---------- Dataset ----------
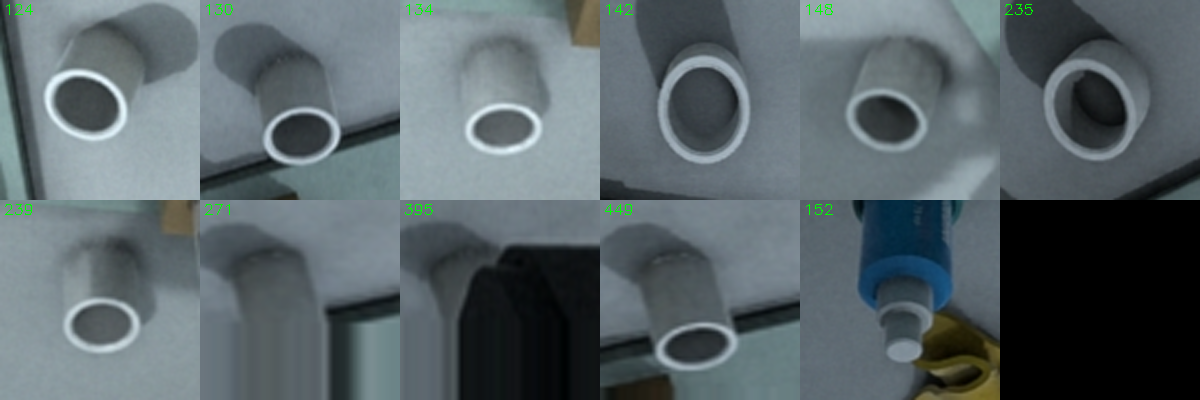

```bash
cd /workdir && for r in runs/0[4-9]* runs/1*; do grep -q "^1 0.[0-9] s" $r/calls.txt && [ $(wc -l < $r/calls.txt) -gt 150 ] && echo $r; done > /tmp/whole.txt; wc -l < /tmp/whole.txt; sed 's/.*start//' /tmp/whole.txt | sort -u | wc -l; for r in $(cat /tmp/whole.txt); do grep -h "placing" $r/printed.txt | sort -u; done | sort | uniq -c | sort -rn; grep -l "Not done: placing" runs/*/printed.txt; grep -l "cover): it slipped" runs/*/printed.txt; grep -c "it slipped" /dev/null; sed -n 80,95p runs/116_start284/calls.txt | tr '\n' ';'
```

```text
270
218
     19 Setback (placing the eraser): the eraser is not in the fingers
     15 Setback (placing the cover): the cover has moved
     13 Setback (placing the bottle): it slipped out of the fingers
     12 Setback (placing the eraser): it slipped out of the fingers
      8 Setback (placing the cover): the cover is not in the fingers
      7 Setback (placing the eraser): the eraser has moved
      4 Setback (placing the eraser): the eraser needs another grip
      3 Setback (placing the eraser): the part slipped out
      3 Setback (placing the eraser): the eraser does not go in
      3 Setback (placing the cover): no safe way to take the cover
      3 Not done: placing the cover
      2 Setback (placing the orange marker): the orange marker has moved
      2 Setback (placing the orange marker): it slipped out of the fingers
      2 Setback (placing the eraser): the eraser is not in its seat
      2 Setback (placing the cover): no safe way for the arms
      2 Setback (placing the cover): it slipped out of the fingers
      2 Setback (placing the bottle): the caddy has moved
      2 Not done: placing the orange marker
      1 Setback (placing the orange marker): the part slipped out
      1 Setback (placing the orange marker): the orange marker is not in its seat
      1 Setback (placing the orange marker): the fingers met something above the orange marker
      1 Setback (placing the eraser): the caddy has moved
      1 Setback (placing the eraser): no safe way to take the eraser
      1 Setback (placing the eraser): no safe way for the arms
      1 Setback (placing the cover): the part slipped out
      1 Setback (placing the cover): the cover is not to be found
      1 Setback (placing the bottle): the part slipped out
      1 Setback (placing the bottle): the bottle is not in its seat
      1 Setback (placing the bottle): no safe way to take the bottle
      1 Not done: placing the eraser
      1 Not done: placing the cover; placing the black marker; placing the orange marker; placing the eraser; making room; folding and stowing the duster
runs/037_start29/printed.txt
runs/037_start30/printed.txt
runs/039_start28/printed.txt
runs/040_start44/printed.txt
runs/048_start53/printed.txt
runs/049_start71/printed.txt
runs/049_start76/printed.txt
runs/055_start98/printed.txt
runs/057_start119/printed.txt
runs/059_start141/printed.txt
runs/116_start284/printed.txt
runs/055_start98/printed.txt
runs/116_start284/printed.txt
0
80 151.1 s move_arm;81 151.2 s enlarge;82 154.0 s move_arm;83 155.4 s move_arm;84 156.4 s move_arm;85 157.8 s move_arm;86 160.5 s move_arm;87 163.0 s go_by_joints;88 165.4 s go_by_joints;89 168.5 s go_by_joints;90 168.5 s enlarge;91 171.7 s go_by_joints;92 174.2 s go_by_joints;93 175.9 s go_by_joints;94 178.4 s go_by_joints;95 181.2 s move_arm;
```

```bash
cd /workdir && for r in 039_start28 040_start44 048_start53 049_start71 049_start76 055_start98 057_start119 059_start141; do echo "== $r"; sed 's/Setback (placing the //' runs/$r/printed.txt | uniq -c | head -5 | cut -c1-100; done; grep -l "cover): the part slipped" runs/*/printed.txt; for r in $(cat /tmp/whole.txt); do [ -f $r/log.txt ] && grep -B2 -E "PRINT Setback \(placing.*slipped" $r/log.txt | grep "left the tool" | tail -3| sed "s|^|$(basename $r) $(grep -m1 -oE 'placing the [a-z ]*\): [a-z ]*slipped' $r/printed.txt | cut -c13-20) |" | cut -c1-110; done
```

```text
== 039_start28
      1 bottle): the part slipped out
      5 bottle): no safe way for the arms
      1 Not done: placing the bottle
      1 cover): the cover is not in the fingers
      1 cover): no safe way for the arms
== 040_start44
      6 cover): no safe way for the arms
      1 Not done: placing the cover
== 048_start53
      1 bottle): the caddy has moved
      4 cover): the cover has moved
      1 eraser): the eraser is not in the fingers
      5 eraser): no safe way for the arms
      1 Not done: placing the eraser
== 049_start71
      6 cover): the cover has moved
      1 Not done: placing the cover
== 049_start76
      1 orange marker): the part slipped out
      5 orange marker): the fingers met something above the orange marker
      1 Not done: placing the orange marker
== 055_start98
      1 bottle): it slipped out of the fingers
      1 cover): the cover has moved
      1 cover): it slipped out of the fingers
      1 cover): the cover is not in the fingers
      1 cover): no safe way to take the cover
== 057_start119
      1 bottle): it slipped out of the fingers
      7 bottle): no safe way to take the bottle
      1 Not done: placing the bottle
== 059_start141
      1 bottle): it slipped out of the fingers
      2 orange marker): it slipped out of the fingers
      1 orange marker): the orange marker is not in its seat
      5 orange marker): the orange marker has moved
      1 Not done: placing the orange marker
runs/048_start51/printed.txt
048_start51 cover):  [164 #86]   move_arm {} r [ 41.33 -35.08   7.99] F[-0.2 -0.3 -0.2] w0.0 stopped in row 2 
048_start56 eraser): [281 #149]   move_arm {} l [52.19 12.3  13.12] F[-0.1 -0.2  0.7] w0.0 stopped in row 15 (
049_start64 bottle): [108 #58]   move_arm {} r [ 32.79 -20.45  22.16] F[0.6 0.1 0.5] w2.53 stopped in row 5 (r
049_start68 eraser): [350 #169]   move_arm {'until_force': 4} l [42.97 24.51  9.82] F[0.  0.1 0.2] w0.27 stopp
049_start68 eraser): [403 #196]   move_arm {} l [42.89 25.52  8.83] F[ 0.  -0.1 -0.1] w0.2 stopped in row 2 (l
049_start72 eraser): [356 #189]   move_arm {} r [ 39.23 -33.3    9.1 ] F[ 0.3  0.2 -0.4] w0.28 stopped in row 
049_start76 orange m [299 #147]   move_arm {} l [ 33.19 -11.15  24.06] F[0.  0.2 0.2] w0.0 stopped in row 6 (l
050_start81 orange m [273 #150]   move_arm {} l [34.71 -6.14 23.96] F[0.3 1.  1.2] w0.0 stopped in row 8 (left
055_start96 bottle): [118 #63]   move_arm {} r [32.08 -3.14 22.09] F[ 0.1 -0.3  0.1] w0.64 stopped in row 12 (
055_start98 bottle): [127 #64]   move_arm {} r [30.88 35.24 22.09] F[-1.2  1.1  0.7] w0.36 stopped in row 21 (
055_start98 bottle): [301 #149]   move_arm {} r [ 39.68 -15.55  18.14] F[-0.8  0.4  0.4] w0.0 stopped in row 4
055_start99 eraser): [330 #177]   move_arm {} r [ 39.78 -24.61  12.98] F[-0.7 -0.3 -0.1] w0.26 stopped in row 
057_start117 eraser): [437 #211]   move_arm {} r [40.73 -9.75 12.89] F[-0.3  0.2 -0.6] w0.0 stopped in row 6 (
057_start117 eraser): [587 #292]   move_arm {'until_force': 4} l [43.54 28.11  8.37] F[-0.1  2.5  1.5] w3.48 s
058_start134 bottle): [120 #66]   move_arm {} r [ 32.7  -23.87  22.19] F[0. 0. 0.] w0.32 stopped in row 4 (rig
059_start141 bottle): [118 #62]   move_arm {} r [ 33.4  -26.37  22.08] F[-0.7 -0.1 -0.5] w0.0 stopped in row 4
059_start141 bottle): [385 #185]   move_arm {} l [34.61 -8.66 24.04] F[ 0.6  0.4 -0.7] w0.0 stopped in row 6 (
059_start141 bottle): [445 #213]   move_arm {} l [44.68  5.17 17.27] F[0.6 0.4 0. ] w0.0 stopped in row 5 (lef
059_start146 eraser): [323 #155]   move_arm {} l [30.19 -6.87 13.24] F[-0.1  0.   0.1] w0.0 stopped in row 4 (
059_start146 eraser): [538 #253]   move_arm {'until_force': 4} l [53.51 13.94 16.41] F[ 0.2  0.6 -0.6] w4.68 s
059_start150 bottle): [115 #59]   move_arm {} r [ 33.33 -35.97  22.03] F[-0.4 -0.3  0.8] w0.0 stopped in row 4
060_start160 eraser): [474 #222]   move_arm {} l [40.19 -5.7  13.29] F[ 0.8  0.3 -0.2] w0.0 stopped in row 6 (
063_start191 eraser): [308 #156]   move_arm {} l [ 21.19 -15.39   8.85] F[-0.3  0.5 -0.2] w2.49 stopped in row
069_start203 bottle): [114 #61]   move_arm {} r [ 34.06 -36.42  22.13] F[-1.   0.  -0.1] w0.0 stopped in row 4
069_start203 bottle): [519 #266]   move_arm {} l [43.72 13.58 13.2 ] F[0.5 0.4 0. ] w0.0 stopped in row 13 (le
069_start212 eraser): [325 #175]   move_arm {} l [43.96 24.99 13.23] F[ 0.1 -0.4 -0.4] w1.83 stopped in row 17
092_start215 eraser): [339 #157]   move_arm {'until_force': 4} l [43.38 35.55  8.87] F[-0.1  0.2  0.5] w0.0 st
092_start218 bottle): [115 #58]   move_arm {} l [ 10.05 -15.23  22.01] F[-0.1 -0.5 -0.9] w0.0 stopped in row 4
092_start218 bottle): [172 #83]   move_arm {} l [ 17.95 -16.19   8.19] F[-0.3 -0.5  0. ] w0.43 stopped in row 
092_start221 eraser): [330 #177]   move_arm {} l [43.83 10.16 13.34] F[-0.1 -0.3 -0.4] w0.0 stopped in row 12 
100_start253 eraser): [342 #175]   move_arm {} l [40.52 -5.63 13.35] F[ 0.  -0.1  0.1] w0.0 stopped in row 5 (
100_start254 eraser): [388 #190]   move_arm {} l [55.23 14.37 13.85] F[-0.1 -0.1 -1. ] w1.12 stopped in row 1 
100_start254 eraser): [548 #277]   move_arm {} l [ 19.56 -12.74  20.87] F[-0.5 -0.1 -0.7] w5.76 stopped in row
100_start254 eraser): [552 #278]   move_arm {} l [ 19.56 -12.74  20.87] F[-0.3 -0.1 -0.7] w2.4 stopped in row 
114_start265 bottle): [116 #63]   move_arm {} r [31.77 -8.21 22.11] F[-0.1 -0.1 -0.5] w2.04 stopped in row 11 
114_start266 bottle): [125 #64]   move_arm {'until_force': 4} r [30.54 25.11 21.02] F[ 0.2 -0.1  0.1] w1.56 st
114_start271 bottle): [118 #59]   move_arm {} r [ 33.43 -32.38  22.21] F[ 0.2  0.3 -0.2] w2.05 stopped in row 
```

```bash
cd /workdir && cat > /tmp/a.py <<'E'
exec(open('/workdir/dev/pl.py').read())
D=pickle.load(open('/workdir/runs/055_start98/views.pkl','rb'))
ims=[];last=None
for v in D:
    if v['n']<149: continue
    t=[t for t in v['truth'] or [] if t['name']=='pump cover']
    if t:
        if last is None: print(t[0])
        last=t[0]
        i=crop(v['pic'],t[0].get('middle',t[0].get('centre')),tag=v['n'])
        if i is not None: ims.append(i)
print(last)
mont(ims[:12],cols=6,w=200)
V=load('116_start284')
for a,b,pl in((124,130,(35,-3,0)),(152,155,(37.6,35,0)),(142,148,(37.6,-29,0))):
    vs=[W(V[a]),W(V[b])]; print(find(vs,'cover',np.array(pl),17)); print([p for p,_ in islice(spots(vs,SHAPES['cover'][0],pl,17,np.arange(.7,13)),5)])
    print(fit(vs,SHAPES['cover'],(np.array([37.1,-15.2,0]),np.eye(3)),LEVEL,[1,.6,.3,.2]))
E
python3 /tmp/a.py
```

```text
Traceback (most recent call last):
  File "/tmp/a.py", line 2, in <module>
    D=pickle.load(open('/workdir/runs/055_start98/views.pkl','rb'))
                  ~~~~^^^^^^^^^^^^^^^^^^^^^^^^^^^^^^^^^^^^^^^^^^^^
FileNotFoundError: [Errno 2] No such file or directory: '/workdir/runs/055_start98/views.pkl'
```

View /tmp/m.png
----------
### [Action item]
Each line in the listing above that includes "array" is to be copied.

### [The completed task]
    vs=[W(V[a]),W(V[b])]; print(find(vs,'cover',np.array(pl),17)); print([p for p,_ in islice(spots(vs,SHAPES['cover'][0],pl,17,np.arange(.7,13)),5)])
    print(fit(vs,SHAPES['cover'],(np.array([37.1,-15.2,0]),np.eye(3)),LEVEL,[1,.6,.3,.2]))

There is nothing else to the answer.